By the time he was twenty-one he had formed his own band, Hugo Duncan and the Tall Men, and had a number one hit in the Irish charts with "Dear God".

Hugo joined Radio Foyle during the 1980s doing holiday relief, after which he was offered a job presenting his own show on a weekly basis. He also presents a show on Radio Foyle, every Sunday from 14:00 to 16:00.

From 1997 to 2002, Duncan co-hosted "Town Challenge" with George Jones, Christine Lampard and Tom McDermott.

In October 1998, he was given the opportunity to present Hugo Duncan's Country Afternoon on Radio Ulster each weekday from 13:30 to 15:00. The theme tune used on his BBC Radio Ulster show is "Rocky Top", while he closes each programme with "Yakety Sax" (also known as the theme to The Benny Hill Show). In 2023, Duncan celebrated 25 years with Radio Ulster.

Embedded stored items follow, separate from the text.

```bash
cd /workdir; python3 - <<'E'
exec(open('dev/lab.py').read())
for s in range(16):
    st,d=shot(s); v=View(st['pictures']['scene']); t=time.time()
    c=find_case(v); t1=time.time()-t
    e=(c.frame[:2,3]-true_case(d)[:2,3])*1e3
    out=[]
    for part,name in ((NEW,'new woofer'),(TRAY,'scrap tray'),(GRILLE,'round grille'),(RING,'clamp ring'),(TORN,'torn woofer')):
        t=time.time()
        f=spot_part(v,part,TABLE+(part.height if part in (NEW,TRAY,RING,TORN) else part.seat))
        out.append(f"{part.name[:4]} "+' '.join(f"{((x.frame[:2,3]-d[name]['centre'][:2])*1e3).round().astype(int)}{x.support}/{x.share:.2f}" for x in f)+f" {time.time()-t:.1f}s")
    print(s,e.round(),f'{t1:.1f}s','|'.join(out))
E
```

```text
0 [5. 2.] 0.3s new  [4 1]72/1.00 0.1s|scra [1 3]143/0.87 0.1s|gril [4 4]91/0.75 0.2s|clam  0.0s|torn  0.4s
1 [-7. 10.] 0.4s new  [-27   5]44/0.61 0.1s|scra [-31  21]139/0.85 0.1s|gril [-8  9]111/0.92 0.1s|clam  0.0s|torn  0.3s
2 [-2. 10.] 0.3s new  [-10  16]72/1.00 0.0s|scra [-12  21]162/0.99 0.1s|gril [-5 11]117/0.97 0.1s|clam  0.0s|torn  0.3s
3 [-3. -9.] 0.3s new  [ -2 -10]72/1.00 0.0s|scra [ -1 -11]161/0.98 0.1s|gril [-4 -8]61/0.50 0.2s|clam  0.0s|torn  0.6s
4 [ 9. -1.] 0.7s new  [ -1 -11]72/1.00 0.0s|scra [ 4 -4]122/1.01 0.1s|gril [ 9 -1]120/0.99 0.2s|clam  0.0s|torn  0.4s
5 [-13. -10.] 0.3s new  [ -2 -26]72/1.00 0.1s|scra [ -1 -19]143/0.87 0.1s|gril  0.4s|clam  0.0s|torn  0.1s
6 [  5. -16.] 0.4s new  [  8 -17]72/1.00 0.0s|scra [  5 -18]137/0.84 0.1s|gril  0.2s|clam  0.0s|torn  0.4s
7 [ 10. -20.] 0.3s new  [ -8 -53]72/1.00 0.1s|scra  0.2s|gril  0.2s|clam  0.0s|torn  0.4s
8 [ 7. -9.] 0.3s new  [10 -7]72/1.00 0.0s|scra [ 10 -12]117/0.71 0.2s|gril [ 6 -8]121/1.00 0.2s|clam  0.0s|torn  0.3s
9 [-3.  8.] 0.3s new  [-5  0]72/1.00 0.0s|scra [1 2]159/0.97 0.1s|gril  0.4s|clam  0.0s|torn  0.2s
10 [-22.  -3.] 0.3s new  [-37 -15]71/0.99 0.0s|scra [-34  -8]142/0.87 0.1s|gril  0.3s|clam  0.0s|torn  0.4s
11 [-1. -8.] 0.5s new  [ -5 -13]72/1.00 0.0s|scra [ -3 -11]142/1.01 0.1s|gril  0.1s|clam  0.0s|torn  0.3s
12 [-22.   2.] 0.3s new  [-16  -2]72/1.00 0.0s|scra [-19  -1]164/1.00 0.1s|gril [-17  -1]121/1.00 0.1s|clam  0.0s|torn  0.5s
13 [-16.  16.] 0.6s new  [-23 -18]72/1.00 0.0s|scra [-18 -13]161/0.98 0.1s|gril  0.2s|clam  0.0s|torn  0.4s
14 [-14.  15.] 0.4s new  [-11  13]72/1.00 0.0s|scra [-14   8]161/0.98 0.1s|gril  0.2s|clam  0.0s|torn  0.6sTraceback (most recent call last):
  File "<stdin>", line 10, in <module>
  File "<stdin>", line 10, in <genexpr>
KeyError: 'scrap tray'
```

In 2001, along with Eamonn Holmes, Hugo appeared in episode two of series one of popular BBC NI comedy Give My Head Peace.

Hugo is also a member of BBC Northern Ireland's team during their annual Children in Need appeal. In 2006, Hugo dressed up as Britney Spears and performed a version of her song "...Baby One More Time".

In 2017 Duncan was declared bankrupt.

In addition to his radio work, and Belfast Telegraph column, Duncan plays regularly on the live circuit with shows throughout Ireland on a nightly basis, and regular tours to England and Scotland.